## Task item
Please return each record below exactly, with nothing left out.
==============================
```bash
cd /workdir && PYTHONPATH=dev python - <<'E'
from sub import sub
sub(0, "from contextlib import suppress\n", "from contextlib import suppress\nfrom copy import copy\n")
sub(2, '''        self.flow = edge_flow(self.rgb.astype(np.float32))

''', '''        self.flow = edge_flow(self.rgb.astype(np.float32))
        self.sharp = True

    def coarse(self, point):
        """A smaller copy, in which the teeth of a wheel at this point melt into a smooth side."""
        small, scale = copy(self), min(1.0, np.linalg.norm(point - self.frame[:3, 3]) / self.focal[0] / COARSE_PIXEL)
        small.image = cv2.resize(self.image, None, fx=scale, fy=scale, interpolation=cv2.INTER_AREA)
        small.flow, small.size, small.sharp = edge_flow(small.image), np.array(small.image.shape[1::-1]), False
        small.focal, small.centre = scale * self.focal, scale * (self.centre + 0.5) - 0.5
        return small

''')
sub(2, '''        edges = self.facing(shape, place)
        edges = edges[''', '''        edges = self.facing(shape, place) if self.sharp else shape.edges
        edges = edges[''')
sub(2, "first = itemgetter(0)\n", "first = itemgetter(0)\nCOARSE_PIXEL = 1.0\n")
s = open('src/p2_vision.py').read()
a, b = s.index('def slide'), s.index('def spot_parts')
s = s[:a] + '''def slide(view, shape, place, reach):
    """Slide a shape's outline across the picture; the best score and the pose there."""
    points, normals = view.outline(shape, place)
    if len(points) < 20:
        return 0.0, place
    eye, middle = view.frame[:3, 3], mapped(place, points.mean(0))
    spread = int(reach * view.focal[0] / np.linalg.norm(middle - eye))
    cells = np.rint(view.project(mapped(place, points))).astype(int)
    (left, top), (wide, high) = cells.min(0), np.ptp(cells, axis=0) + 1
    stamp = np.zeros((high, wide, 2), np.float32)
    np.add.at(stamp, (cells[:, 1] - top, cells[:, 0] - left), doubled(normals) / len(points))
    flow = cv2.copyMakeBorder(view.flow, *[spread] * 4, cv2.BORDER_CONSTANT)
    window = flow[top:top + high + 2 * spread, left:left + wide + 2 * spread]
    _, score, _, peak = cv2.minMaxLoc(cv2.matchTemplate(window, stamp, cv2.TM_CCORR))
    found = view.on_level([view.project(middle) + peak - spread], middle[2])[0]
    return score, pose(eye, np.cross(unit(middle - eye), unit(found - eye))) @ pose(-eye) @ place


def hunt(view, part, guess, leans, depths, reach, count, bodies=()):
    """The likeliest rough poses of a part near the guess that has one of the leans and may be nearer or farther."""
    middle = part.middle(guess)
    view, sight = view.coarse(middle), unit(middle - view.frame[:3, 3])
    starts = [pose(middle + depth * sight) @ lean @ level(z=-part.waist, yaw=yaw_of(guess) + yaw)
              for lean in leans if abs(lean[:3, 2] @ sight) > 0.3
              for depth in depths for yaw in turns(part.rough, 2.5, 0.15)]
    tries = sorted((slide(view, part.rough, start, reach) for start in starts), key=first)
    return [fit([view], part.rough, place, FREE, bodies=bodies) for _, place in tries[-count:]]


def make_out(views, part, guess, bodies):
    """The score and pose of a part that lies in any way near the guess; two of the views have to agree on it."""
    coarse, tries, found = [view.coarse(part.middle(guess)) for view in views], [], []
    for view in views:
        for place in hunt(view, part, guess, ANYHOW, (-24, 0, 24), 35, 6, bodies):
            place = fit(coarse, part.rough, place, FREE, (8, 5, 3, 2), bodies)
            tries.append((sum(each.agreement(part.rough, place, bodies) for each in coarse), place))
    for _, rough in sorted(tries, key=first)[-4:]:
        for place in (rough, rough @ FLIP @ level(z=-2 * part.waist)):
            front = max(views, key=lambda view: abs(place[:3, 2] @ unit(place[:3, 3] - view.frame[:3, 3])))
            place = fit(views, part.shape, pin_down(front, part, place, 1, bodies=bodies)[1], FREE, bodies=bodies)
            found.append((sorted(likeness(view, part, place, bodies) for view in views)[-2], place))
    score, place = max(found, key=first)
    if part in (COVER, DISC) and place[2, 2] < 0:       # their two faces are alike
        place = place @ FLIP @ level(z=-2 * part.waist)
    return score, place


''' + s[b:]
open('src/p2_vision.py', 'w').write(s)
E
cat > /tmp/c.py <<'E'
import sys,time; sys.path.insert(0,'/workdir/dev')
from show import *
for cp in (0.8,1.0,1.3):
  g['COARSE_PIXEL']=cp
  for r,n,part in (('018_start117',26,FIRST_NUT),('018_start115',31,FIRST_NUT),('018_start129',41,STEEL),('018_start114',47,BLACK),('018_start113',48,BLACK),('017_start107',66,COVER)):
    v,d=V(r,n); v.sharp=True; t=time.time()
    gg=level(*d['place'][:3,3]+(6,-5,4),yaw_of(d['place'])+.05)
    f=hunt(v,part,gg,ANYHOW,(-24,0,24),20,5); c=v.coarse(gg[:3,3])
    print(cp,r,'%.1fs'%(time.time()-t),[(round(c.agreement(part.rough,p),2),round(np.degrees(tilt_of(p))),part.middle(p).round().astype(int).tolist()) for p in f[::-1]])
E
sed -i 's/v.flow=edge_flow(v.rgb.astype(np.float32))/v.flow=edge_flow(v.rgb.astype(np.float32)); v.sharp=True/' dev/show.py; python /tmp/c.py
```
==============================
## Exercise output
```bash
cd /workdir && PYTHONPATH=dev python - <<'E'
from sub import sub
sub(0, "from contextlib import suppress\n", "from contextlib import suppress\nfrom copy import copy\n")
sub(2, '''        self.flow = edge_flow(self.rgb.astype(np.float32))

''', '''        self.flow = edge_flow(self.rgb.astype(np.float32))
        self.sharp = True

    def coarse(self, point):
        """A smaller copy, in which the teeth of a wheel at this point melt into a smooth side."""
        small, scale = copy(self), min(1.0, np.linalg.norm(point - self.frame[:3, 3]) / self.focal[0] / COARSE_PIXEL)
        small.image = cv2.resize(self.image, None, fx=scale, fy=scale, interpolation=cv2.INTER_AREA)
        small.flow, small.size, small.sharp = edge_flow(small.image), np.array(small.image.shape[1::-1]), False
        small.focal, small.centre = scale * self.focal, scale * (self.centre + 0.5) - 0.5
        return small

''')
sub(2, '''        edges = self.facing(shape, place)
        edges = edges[''', '''        edges = self.facing(shape, place) if self.sharp else shape.edges
        edges = edges[''')
sub(2, "first = itemgetter(0)\n", "first = itemgetter(0)\nCOARSE_PIXEL = 1.0\n")
s = open('src/p2_vision.py').read()
a, b = s.index('def slide'), s.index('def spot_parts')
s = s[:a] + '''def slide(view, shape, place, reach):
    """Slide a shape's outline across the picture; the best score and the pose there."""
    points, normals = view.outline(shape, place)
    if len(points) < 20:
        return 0.0, place
    eye, middle = view.frame[:3, 3], mapped(place, points.mean(0))
    spread = int(reach * view.focal[0] / np.linalg.norm(middle - eye))
    cells = np.rint(view.project(mapped(place, points))).astype(int)
    (left, top), (wide, high) = cells.min(0), np.ptp(cells, axis=0) + 1
    stamp = np.zeros((high, wide, 2), np.float32)
    np.add.at(stamp, (cells[:, 1] - top, cells[:, 0] - left), doubled(normals) / len(points))
    flow = cv2.copyMakeBorder(view.flow, *[spread] * 4, cv2.BORDER_CONSTANT)
    window = flow[top:top + high + 2 * spread, left:left + wide + 2 * spread]
    _, score, _, peak = cv2.minMaxLoc(cv2.matchTemplate(window, stamp, cv2.TM_CCORR))
    found = view.on_level([view.project(middle) + peak - spread], middle[2])[0]
    return score, pose(eye, np.cross(unit(middle - eye), unit(found - eye))) @ pose(-eye) @ place


def hunt(view, part, guess, leans, depths, reach, count, bodies=()):
    """The likeliest rough poses of a part near the guess that has one of the leans and may be nearer or farther."""
    middle = part.middle(guess)
    view, sight = view.coarse(middle), unit(middle - view.frame[:3, 3])
    starts = [pose(middle + depth * sight) @ lean @ level(z=-part.waist, yaw=yaw_of(guess) + yaw)
              for lean in leans if abs(lean[:3, 2] @ sight) > 0.3
              for depth in depths for yaw in turns(part.rough, 2.5, 0.15)]
    tries = sorted((slide(view, part.rough, start, reach) for start in starts), key=first)
    return [fit([view], part.rough, place, FREE, bodies=bodies) for _, place in tries[-count:]]


def make_out(views, part, guess, bodies):
    """The score and pose of a part that lies in any way near the guess; two of the views have to agree on it."""
    coarse, tries, found = [view.coarse(part.middle(guess)) for view in views], [], []
    for view in views:
        for place in hunt(view, part, guess, ANYHOW, (-24, 0, 24), 35, 6, bodies):
            place = fit(coarse, part.rough, place, FREE, (8, 5, 3, 2), bodies)
            tries.append((sum(each.agreement(part.rough, place, bodies) for each in coarse), place))
    for _, rough in sorted(tries, key=first)[-4:]:
        for place in (rough, rough @ FLIP @ level(z=-2 * part.waist)):
            front = max(views, key=lambda view: abs(place[:3, 2] @ unit(place[:3, 3] - view.frame[:3, 3])))
            place = fit(views, part.shape, pin_down(front, part, place, 1, bodies=bodies)[1], FREE, bodies=bodies)
            found.append((sorted(likeness(view, part, place, bodies) for view in views)[-2], place))
    score, place = max(found, key=first)
    if part in (COVER, DISC) and place[2, 2] < 0:       # their two faces are alike
        place = place @ FLIP @ level(z=-2 * part.waist)
    return score, place


''' + s[b:]
open('src/p2_vision.py', 'w').write(s)
E
cat > /tmp/c.py <<'E'
import sys,time; sys.path.insert(0,'/workdir/dev')
from show import *
for cp in (0.8,1.0,1.3):
  g['COARSE_PIXEL']=cp
  for r,n,part in (('018_start117',26,FIRST_NUT),('018_start115',31,FIRST_NUT),('018_start129',41,STEEL),('018_start114',47,BLACK),('018_start113',48,BLACK),('017_start107',66,COVER)):
    v,d=V(r,n); v.sharp=True; t=time.time()
    gg=level(*d['place'][:3,3]+(6,-5,4),yaw_of(d['place'])+.05)
    f=hunt(v,part,gg,ANYHOW,(-24,0,24),20,5); c=v.coarse(gg[:3,3])
    print(cp,r,'%.1fs'%(time.time()-t),[(round(c.agreement(part.rough,p),2),round(np.degrees(tilt_of(p))),part.middle(p).round().astype(int).tolist()) for p in f[::-1]])
E
sed -i 's/v.flow=edge_flow(v.rgb.astype(np.float32))/v.flow=edge_flow(v.rgb.astype(np.float32)); v.sharp=True/' dev/show.py; python /tmp/c.py
```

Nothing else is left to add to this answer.